Ist also ein kurz- oder mittelfristiger Austausch-Deal denkbar? Als Vorbereitung für Herta, für politische Gegenleistungen, oder ähnliches? Alles klingt unwahrscheinlich. Nicht zuletzt, da Herta nur dann eine F1-Superlizenz erhalten kann, wenn er Dritter in der IndyCar-Meisterschaft wird. Momentan ist er Zehnter. Und ob Andrettis F1-Pläne je Realität werden, steht nach wie vor in den Sternen.
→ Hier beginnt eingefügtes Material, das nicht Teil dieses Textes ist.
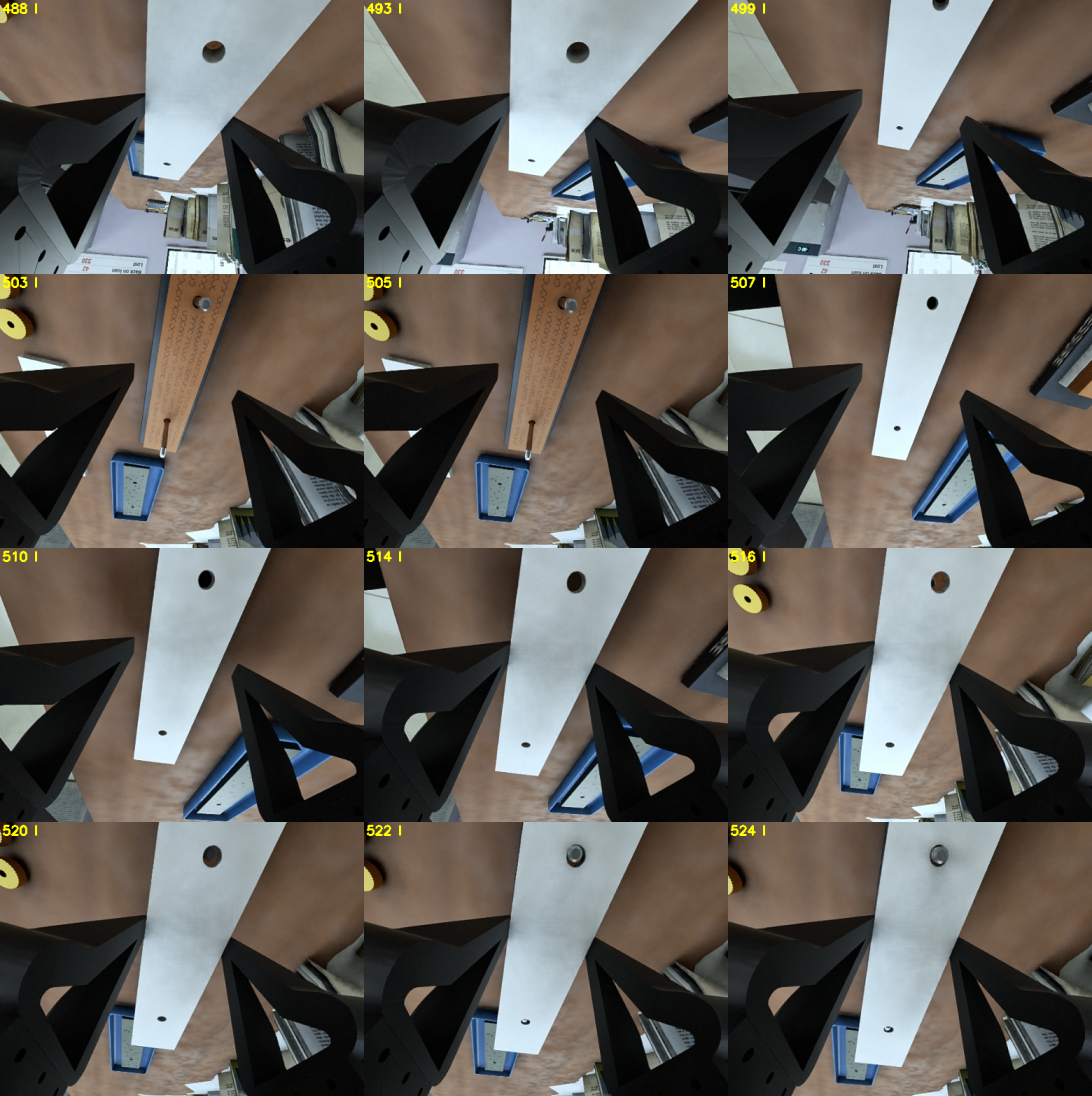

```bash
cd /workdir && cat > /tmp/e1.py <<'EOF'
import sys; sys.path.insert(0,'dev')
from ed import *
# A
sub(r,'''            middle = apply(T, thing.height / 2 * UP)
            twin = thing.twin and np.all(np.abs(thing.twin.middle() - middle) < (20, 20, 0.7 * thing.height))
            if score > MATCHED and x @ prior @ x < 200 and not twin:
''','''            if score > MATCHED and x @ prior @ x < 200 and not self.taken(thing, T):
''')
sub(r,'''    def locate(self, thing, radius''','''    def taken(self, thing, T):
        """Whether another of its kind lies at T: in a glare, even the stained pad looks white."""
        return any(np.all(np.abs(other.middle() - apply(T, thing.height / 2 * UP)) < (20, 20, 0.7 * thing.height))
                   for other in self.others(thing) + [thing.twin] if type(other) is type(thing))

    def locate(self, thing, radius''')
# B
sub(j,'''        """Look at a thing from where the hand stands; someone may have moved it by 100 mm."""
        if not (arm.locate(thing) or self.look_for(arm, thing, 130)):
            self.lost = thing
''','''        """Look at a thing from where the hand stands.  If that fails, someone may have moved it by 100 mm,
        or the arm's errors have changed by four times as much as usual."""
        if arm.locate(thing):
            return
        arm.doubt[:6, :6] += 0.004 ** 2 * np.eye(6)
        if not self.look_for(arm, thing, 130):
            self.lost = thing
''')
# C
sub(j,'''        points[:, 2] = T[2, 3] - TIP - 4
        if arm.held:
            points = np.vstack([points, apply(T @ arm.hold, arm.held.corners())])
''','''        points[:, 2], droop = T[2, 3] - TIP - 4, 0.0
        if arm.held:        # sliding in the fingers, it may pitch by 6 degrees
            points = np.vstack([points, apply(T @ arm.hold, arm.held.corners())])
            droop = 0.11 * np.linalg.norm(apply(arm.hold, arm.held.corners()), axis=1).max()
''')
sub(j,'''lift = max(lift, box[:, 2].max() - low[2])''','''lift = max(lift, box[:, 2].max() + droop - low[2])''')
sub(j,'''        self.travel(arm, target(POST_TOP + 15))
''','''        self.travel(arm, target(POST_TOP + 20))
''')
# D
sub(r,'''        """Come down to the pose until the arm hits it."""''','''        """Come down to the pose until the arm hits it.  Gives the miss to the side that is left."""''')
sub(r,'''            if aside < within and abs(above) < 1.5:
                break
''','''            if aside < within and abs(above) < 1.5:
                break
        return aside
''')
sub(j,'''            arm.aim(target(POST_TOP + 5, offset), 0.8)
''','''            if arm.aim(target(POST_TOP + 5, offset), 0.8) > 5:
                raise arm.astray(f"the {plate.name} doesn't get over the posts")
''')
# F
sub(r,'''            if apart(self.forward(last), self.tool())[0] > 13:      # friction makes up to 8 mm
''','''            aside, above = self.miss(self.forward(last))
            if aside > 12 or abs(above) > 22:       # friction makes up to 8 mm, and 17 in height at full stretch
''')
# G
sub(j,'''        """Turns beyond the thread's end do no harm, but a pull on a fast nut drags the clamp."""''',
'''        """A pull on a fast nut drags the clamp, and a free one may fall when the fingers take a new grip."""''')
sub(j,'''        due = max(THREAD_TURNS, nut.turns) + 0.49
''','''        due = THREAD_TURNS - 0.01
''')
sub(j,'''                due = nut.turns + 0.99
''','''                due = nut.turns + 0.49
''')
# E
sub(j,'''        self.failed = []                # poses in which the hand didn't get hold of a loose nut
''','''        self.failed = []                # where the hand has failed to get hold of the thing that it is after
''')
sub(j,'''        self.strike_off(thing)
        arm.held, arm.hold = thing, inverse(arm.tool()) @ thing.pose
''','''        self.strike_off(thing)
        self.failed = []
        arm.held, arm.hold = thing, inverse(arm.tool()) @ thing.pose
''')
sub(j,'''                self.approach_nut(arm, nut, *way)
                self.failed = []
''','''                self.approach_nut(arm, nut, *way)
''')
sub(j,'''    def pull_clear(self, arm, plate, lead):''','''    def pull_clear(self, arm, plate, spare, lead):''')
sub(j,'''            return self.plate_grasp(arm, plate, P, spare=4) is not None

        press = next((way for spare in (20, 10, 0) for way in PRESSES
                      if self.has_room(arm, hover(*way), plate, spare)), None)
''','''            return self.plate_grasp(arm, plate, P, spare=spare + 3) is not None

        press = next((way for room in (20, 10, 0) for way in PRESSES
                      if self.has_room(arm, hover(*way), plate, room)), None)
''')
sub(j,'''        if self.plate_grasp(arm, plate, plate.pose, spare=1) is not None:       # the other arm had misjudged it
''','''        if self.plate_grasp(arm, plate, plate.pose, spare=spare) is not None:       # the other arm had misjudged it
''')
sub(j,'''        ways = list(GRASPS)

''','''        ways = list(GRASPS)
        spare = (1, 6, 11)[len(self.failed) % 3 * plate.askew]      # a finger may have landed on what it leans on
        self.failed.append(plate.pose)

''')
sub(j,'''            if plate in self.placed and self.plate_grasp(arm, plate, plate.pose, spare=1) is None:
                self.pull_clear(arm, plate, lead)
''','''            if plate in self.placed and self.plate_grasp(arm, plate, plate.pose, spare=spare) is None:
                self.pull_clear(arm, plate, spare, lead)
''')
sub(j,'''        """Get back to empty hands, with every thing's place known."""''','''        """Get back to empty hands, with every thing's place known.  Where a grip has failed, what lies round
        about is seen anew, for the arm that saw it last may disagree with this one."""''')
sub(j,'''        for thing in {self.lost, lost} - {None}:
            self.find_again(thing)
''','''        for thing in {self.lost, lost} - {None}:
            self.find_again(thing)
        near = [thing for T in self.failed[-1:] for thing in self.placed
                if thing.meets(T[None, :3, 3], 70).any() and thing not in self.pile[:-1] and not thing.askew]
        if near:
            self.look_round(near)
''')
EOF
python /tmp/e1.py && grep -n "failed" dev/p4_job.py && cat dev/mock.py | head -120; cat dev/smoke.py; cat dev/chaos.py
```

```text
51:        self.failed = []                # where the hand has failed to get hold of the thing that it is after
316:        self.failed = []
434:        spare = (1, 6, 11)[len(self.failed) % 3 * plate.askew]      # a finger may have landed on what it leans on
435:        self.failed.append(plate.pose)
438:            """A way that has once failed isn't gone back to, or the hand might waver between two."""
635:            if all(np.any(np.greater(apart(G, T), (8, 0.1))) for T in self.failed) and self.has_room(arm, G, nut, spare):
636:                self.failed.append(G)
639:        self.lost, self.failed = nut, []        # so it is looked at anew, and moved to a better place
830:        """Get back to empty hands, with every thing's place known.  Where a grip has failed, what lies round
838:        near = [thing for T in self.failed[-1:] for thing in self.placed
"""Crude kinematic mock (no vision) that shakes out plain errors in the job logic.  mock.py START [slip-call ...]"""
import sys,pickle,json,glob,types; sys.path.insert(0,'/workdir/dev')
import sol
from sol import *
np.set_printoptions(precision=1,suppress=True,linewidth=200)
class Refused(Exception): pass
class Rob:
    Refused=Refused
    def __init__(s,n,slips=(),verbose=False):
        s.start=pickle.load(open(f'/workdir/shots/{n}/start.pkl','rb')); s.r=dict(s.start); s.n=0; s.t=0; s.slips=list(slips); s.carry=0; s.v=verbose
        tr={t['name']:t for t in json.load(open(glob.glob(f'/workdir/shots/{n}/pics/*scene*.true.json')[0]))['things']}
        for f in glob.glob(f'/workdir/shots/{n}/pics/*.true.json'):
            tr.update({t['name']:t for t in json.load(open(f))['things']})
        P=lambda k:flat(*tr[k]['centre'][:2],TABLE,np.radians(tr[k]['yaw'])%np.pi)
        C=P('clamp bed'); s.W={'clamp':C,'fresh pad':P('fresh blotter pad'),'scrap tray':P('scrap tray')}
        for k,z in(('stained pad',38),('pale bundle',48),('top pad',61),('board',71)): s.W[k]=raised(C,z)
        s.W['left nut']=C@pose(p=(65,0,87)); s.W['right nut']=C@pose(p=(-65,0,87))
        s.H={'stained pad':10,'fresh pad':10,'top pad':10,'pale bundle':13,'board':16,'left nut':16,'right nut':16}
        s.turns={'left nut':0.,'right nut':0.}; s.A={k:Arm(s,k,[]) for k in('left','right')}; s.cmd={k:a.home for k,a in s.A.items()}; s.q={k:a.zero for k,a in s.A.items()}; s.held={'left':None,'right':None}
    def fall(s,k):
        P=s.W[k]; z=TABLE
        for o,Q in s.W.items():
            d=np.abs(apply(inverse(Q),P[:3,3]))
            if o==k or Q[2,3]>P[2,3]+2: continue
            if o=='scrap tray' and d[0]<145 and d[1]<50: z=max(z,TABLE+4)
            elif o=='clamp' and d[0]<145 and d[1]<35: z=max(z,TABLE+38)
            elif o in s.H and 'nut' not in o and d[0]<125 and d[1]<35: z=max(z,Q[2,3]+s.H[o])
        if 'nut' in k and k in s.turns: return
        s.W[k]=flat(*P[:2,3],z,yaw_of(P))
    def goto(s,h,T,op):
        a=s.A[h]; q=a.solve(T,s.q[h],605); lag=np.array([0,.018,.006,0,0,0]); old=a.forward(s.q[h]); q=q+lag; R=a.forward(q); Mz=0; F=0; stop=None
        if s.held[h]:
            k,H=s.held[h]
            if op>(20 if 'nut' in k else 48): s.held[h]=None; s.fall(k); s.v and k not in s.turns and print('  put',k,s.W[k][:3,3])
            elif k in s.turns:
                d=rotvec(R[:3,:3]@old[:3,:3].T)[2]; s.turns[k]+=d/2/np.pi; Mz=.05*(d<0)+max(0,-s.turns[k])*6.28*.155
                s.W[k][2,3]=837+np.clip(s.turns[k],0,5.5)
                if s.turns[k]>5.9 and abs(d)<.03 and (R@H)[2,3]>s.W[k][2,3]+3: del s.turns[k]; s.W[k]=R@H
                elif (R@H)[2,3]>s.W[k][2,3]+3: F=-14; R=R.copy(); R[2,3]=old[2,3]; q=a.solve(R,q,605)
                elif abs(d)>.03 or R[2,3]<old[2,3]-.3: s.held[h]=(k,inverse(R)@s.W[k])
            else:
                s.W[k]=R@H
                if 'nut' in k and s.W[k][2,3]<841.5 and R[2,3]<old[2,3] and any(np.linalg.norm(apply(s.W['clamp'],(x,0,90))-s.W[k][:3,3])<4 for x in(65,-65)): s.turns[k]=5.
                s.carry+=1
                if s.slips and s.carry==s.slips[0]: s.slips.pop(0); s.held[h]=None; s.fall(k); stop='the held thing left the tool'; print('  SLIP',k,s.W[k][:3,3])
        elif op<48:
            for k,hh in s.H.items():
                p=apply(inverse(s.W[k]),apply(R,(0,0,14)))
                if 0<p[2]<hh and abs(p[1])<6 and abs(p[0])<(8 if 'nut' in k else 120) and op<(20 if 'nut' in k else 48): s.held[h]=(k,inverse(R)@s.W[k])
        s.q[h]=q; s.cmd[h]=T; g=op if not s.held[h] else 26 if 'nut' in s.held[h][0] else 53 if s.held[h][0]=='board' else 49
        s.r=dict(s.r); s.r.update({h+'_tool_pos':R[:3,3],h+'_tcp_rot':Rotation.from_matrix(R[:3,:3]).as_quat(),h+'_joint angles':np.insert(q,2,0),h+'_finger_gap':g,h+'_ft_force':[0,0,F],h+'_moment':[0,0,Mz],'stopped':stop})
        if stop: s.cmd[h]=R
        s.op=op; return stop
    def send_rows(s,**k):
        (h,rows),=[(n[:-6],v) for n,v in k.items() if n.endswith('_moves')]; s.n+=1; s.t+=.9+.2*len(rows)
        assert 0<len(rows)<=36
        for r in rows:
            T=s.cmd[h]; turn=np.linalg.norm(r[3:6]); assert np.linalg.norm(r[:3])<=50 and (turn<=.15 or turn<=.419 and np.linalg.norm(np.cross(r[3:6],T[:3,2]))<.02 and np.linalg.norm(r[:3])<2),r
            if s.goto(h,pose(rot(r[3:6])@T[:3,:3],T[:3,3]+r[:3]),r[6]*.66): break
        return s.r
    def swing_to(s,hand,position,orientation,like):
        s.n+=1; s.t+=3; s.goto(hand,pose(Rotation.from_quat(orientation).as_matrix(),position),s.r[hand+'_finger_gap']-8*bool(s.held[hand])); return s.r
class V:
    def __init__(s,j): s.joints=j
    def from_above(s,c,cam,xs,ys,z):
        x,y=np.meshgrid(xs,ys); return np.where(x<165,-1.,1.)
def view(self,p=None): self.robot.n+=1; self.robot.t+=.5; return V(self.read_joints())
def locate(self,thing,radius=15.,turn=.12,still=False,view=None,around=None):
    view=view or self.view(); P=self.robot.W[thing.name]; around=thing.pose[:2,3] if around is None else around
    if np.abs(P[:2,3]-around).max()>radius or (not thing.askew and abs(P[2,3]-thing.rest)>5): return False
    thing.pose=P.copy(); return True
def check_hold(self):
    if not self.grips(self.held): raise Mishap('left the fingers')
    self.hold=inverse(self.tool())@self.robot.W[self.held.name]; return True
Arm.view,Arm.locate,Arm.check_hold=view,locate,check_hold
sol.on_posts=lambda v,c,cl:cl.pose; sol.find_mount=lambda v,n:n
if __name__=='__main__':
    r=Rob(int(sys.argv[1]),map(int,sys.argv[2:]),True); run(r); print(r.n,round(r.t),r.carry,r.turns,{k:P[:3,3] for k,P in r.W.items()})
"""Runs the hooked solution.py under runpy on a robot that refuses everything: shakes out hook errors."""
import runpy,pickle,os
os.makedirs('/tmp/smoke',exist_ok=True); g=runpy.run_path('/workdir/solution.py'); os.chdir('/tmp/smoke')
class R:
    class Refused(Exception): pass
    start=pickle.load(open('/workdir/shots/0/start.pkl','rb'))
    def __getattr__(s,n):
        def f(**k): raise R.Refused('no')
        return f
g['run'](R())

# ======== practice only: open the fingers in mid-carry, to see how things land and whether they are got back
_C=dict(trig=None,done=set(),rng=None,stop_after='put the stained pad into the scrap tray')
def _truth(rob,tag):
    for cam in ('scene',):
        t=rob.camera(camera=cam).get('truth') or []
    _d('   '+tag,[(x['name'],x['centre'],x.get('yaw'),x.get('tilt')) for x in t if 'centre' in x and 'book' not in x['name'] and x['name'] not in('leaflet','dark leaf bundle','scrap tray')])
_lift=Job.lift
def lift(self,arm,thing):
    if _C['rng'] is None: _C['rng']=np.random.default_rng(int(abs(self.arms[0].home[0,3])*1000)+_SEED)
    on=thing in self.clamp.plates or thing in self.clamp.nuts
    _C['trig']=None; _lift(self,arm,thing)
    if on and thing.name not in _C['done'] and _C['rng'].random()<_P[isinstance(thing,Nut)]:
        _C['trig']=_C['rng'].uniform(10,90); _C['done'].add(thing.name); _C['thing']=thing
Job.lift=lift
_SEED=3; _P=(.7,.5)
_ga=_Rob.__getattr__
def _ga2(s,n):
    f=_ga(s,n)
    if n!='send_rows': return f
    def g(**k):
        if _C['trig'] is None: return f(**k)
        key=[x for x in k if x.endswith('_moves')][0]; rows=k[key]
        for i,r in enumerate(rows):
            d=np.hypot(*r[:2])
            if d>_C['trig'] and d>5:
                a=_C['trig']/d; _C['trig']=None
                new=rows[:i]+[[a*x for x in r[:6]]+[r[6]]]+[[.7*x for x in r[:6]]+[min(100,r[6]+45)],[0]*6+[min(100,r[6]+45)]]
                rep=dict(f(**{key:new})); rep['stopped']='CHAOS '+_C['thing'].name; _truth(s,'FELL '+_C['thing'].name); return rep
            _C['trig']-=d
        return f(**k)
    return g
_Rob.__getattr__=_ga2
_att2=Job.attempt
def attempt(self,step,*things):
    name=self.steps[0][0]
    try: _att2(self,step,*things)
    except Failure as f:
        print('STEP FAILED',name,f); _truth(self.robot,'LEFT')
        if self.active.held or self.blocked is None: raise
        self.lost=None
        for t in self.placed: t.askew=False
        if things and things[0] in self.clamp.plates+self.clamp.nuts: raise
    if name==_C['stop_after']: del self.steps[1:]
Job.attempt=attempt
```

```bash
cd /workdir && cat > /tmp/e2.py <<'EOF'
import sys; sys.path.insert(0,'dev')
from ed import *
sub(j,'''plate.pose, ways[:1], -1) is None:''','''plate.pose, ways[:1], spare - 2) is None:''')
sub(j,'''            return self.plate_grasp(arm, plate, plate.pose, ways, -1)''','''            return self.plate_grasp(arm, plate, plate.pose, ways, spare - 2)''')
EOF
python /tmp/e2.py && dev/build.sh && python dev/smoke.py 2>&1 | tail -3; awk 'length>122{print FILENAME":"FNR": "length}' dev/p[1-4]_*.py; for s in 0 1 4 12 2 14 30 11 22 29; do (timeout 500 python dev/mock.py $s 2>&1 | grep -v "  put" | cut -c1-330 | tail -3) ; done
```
... oder doch Oscar Piastri: Bleibt nur noch festzuhalten, dass Oscar Piastris Abgang eigentlich nicht fix ist. Alpine stellte am Dienstagabend klar, dass man sich vertraglich im Recht sieht. Die genaue Vertragssituation um eventuell gezogene oder nicht erfüllte Optionen beider Seiten ist unklar. Im Zweifel gibt es das sogenannte "Contract Recognition Board" der FIA. Ein eigens für die Klärung von F1-Vertragsstreitereien geschaffener Rechtskörper, der mittels unabhängiger Rechtsexperten Verträge beurteilt.

Sollte Alpine Recht bekommen, stellt sich trotzdem die Frage, ob die Konfliktparteien sich wieder zusammenraufen können. Oder ob die Beziehung so nachhaltig beschädigt ist, dass sie sich trotzdem am Ende auf eine Trennung einigen.